Cualquiera de estas propuestas basadas en la gamificación proporciona un aprendizaje directo para el alumno. Con una base académica y pedagógica, el propio jugador se da cuenta de si ha asumido los conocimientos que se le han dado en la formación o si necesita seguir interaccionando con el serious game.

Ejemplo real: The Safe Way

Como apuntábamos al inicio, las compañías cada vez tienen más en cuenta la necesidad de formar en términos de movilidad y seguridad, sean del ámbito que sean. Un ejemplo de gamificación que en Prevencontrol desarrollamos para el Departamento de Prevención de Ferrer es el serious game llamado The Safe Way. ¿En qué consiste esta formación gamificada?

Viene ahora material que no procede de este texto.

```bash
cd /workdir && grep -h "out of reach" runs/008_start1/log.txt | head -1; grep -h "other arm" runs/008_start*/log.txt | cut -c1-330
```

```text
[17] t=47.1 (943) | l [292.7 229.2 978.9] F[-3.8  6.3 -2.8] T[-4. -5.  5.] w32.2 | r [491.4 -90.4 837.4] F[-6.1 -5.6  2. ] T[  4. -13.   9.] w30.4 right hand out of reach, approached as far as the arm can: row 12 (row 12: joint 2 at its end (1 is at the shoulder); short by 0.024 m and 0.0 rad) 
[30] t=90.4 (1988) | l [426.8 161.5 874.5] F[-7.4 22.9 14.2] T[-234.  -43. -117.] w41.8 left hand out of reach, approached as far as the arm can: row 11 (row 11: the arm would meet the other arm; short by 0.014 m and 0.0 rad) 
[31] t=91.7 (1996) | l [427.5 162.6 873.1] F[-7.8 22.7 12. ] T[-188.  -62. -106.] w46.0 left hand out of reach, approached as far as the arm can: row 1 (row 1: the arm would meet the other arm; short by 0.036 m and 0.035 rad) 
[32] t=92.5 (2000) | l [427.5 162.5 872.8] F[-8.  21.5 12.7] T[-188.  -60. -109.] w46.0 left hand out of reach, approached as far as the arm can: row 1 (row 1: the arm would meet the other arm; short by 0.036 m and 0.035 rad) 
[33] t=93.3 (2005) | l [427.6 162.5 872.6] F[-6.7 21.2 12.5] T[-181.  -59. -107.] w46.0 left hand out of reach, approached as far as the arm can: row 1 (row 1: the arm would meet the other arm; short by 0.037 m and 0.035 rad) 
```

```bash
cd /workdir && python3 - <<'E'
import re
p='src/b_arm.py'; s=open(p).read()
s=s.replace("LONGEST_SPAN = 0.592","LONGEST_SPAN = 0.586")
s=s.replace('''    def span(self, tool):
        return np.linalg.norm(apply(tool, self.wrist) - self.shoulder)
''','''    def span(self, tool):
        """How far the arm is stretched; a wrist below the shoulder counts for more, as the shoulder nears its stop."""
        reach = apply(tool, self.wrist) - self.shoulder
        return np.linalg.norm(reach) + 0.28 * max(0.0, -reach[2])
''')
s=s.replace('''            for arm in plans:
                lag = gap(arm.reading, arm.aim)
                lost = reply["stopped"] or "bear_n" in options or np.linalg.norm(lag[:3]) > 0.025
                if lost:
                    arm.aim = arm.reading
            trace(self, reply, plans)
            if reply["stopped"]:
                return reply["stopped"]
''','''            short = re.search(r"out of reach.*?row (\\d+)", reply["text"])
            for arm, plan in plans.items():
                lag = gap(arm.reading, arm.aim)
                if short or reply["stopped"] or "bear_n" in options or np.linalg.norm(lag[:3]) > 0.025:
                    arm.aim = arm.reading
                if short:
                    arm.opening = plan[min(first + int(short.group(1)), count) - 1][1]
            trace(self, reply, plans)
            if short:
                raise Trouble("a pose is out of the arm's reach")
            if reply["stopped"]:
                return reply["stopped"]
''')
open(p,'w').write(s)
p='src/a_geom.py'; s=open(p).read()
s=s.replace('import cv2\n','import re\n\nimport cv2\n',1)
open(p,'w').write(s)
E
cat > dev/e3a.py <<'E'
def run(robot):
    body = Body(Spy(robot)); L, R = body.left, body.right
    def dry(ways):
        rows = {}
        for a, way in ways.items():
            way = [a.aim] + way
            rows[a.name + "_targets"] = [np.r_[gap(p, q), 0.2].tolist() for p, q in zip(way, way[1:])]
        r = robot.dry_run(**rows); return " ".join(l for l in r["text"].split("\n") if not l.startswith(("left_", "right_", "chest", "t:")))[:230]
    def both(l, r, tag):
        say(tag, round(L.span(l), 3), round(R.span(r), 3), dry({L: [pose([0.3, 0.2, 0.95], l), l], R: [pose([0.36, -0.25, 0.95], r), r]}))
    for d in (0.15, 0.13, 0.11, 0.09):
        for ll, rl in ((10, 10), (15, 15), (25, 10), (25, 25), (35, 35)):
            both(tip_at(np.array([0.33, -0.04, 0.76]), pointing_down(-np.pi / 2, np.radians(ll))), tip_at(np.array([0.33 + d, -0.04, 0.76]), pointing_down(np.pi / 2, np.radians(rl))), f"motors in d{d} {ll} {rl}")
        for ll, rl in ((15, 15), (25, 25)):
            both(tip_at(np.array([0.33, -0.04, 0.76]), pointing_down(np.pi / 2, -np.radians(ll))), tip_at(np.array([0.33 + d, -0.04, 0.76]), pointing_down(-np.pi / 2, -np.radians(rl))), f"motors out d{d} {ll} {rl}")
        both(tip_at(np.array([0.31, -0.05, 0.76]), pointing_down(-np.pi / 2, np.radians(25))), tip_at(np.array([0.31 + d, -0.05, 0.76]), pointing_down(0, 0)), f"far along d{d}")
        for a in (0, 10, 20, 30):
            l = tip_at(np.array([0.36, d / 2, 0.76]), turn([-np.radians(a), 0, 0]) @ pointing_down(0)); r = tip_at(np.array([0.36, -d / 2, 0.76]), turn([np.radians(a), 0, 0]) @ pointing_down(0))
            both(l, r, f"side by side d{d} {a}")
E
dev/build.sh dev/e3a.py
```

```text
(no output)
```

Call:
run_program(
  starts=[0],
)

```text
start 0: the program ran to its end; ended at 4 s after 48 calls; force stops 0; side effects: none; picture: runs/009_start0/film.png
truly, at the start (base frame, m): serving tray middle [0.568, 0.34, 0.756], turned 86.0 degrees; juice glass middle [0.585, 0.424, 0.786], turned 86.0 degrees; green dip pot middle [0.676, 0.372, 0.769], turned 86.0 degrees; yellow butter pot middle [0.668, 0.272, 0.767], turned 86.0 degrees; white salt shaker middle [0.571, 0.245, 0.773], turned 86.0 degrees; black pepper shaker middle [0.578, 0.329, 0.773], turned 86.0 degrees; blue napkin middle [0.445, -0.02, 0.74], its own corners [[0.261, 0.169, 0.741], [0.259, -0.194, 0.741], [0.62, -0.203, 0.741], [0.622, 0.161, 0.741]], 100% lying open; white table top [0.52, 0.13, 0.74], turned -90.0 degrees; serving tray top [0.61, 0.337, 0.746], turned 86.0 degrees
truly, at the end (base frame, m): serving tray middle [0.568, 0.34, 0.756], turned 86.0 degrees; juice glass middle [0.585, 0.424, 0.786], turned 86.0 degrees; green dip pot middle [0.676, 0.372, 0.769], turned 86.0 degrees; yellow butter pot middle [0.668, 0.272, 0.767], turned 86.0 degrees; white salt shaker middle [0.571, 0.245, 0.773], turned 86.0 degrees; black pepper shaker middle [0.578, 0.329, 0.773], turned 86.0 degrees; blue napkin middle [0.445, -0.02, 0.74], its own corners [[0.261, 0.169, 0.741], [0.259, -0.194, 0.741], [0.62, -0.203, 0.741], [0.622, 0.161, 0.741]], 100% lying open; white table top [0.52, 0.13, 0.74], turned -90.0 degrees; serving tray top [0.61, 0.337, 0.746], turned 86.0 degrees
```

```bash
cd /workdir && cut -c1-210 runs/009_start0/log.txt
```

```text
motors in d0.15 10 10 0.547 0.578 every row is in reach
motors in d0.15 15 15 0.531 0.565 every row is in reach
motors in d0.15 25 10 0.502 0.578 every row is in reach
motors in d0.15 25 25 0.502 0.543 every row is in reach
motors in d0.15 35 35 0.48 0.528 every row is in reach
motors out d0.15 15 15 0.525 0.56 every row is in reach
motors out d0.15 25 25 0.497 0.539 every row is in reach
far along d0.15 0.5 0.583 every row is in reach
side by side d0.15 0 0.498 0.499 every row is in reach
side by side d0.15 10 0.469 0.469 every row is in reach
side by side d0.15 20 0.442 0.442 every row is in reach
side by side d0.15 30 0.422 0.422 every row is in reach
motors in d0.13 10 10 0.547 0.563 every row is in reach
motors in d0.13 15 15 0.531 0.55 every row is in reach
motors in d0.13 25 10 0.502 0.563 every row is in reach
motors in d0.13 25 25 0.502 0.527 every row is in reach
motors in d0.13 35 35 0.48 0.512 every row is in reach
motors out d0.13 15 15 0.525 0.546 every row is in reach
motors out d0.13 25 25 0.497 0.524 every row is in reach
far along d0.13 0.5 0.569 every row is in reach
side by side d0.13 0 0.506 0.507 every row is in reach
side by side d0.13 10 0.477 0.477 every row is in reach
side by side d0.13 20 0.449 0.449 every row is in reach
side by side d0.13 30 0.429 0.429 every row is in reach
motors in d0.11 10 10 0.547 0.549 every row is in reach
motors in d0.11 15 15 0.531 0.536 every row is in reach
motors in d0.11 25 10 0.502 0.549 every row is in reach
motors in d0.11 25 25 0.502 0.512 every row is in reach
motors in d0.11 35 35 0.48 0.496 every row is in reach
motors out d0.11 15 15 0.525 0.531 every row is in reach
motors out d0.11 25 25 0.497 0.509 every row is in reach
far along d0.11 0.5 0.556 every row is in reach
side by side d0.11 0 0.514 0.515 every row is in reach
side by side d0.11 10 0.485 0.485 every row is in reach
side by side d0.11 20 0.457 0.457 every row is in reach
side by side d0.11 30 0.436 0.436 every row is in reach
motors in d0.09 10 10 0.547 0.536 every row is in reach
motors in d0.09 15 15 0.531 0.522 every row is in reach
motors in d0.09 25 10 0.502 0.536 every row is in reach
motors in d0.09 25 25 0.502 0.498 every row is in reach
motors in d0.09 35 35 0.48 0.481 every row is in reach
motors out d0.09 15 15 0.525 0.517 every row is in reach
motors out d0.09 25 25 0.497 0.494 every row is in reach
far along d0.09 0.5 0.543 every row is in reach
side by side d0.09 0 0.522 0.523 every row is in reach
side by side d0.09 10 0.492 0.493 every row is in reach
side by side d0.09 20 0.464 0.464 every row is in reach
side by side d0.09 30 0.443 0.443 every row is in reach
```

Un tablero virtual nos muestra una escena propia de cualquier ciudad: edificios, carreteras, zonas verdes y vehículos. El jugador deberá desplazarse entre las diversas construcciones con la finalidad de acceder a los contenidos de la formación y sumar puntos, una estrategia de competición que ayuda a motivar e incentivar la participación (concepto de “recompensa”).

The Safe Way presenta una dinámica mediante la cual, y a través de un click, se pone en práctica todo lo aprendido sobre movilidad, seguridad en la conducción, gestión del tiempo, ergonomía, etc. El alumno (o trabajador) tiene la libertad de ir explorando el tablero cuando quiera hasta completar todos los retos que se le plantean. Una formación en movilidad y seguridad al volante dinámica, entretenida y, sobre todo, eficaz.